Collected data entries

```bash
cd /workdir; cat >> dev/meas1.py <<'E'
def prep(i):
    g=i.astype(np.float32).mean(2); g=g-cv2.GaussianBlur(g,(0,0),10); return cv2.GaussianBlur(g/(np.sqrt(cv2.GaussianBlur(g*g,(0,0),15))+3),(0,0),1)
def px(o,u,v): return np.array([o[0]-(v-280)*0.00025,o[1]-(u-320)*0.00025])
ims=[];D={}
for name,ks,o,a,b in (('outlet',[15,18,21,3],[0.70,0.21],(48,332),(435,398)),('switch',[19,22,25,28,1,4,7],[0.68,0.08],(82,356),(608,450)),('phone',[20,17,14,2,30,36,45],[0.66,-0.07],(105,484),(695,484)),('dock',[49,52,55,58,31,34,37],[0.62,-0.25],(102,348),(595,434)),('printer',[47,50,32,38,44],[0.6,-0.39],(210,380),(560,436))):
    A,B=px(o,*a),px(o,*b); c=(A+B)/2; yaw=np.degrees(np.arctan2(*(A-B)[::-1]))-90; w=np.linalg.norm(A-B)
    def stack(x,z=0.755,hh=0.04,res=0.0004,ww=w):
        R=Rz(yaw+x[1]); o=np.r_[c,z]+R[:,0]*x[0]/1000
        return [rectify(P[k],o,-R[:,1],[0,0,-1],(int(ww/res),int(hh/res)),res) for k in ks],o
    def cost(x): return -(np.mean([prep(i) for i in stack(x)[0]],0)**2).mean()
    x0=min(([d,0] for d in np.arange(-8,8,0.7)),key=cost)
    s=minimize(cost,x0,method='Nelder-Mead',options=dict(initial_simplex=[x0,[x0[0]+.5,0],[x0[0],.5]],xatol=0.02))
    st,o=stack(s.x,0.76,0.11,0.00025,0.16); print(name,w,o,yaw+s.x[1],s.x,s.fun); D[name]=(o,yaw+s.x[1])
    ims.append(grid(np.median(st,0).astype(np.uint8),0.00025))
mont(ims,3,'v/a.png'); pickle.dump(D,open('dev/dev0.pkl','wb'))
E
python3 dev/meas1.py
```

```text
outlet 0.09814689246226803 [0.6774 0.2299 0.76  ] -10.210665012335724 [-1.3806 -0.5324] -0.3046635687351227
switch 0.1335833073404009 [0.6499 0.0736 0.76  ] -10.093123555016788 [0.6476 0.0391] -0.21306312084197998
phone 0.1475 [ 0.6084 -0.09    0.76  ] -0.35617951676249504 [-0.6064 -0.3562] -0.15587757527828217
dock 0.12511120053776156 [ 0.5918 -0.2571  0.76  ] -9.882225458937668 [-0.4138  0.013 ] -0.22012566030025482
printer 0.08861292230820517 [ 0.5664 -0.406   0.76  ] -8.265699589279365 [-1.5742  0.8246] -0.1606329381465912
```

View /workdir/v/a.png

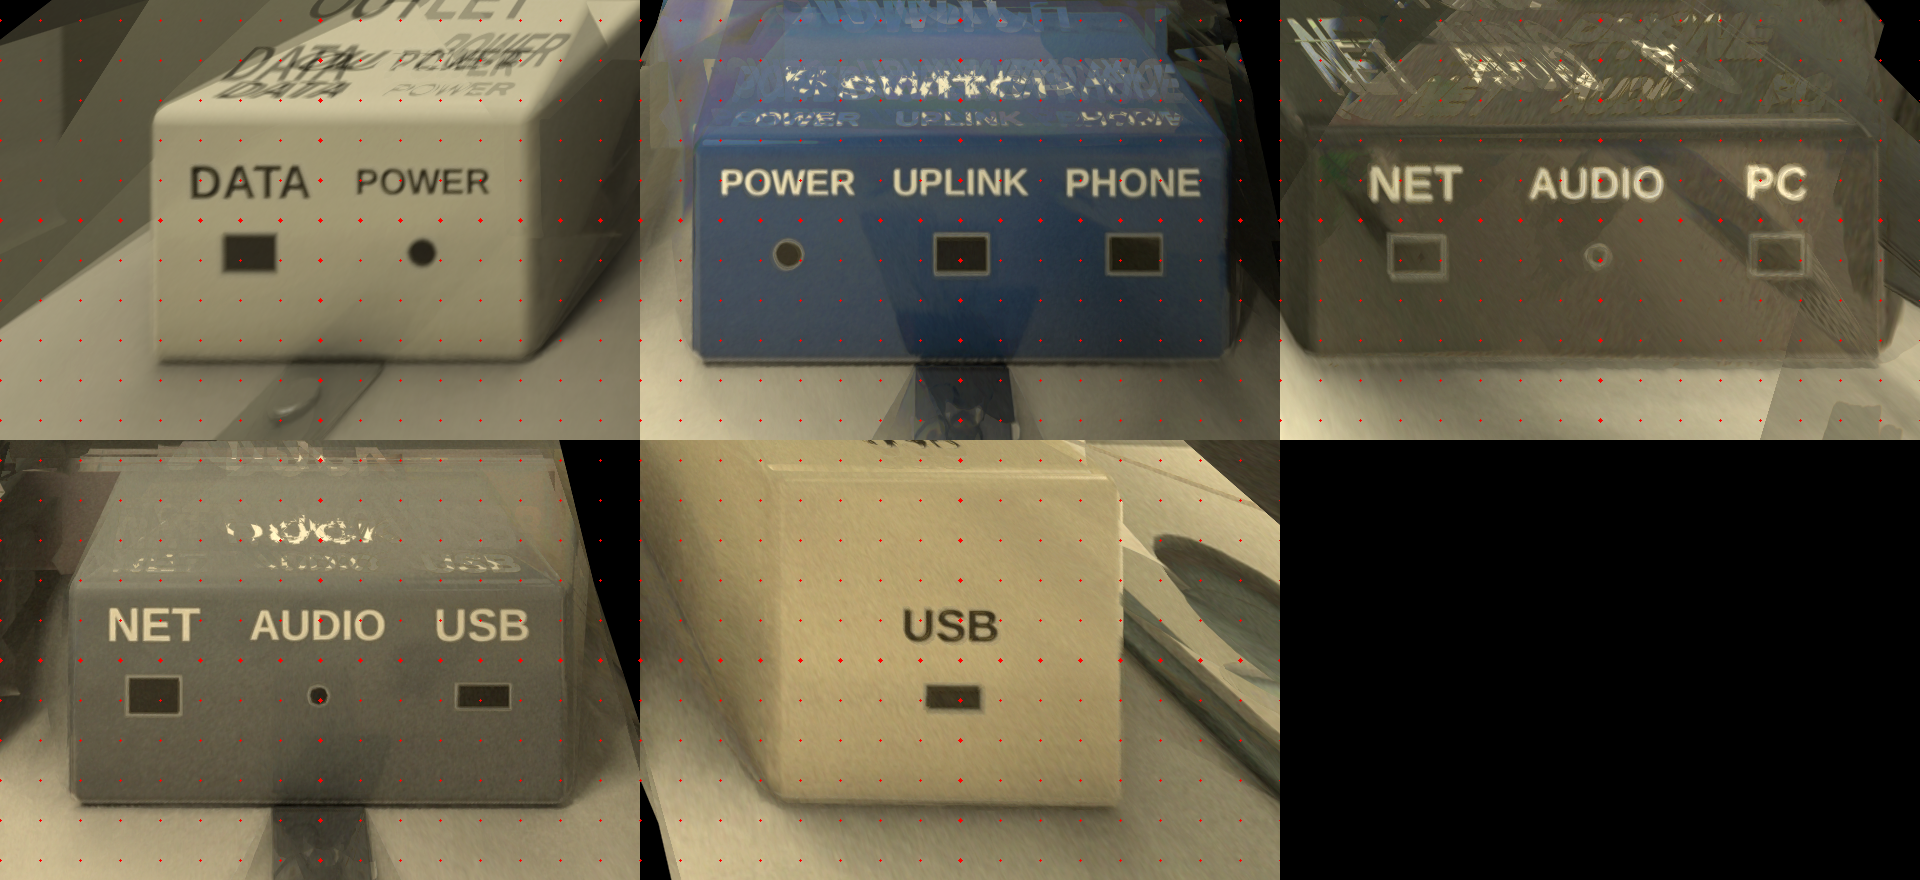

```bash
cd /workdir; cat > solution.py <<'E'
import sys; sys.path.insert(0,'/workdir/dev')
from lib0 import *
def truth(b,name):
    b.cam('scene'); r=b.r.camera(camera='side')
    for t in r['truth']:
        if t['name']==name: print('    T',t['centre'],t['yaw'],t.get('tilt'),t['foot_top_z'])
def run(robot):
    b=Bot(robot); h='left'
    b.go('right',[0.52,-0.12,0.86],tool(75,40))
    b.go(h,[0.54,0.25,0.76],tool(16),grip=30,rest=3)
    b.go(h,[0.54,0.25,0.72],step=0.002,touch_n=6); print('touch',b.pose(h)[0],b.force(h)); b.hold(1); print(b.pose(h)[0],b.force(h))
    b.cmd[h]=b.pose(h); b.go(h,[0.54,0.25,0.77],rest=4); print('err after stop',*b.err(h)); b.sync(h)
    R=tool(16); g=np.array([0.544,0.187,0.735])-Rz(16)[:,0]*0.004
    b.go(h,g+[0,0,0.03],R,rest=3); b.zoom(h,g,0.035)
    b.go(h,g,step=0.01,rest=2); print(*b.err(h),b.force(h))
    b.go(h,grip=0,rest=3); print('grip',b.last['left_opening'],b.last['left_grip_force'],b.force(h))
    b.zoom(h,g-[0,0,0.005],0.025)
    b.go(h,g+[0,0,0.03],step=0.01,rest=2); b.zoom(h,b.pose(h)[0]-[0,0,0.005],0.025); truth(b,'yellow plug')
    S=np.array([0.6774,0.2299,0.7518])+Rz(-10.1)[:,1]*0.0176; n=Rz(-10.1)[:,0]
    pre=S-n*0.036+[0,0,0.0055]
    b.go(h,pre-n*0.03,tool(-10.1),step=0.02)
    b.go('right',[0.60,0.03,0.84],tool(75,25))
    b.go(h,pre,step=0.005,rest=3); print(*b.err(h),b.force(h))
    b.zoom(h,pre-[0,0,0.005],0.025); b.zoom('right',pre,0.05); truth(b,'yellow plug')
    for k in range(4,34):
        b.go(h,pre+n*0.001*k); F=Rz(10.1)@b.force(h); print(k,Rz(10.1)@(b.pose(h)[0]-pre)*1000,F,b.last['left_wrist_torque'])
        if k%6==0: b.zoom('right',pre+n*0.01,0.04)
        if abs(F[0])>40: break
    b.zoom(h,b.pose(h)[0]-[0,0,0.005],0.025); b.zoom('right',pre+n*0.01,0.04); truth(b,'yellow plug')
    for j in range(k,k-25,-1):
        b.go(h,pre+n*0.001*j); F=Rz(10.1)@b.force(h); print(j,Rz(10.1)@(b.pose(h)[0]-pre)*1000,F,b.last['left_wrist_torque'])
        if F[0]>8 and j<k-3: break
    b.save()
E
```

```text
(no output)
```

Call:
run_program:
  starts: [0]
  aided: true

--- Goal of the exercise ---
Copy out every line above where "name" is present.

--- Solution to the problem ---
for name,ks,o,a,b in (('outlet',[15,18,21,3],[0.70,0.21],(48,332),(435,398)),('switch',[19,22,25,28,1,4,7],[0.68,0.08],(82,356),(608,450)),('phone',[20,17,14,2,30,36,45],[0.66,-0.07],(105,484),(695,484)),('dock',[49,52,55,58,31,34,37],[0.62,-0.25],(102,348),(595,434)),('printer',[47,50,32,38,44],[0.6,-0.39],(210,380),(560,436))):
    st,o=stack(s.x,0.76,0.11,0.00025,0.16); print(name,w,o,yaw+s.x[1],s.x,s.fun); D[name]=(o,yaw+s.x[1])
def truth(b,name):
        if t['name']==name: print('    T',t['centre'],t['yaw'],t.get('tilt'),t['foot_top_z'])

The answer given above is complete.